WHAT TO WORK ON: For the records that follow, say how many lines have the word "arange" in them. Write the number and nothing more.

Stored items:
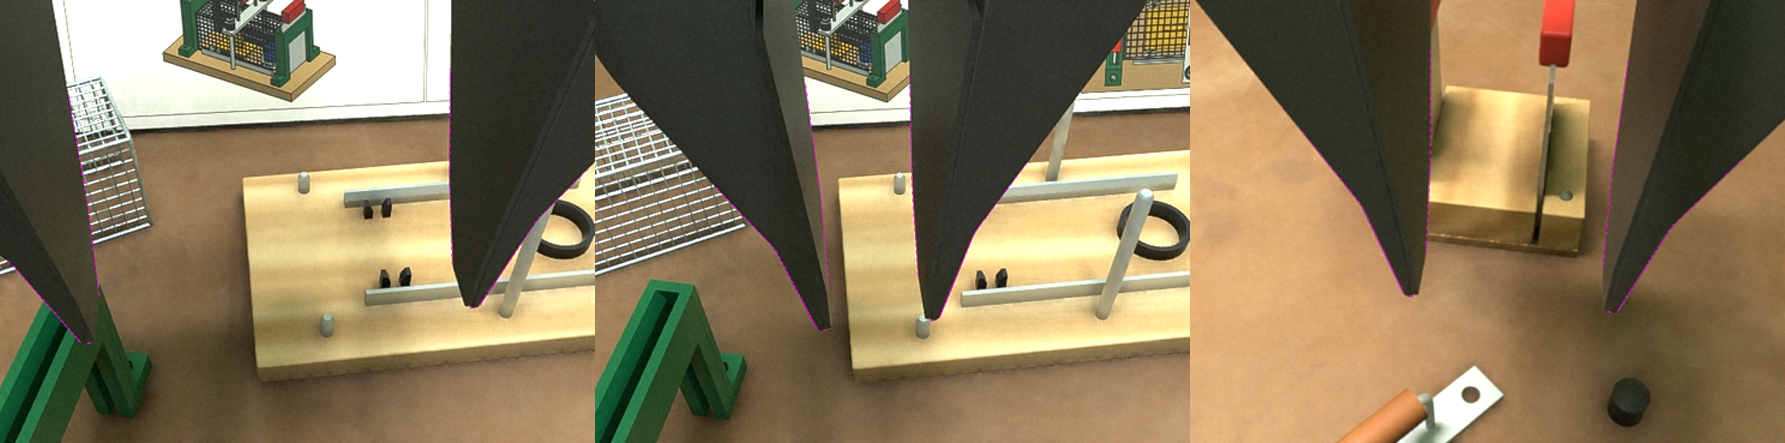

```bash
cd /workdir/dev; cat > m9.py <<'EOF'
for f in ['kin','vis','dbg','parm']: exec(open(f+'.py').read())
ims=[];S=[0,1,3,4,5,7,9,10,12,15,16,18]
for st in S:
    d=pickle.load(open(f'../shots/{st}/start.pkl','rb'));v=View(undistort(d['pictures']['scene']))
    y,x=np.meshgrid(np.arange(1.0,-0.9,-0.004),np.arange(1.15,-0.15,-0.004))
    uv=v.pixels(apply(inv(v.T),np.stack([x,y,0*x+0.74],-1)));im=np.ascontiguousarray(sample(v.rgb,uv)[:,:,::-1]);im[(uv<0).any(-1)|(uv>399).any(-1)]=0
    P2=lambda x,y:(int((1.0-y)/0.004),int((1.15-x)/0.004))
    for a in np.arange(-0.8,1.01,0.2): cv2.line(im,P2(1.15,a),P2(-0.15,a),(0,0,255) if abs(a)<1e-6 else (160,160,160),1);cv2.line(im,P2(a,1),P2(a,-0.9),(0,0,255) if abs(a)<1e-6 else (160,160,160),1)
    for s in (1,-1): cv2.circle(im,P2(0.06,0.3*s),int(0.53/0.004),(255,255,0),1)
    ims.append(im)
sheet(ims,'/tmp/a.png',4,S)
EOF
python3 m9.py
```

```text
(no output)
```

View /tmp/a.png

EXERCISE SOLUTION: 2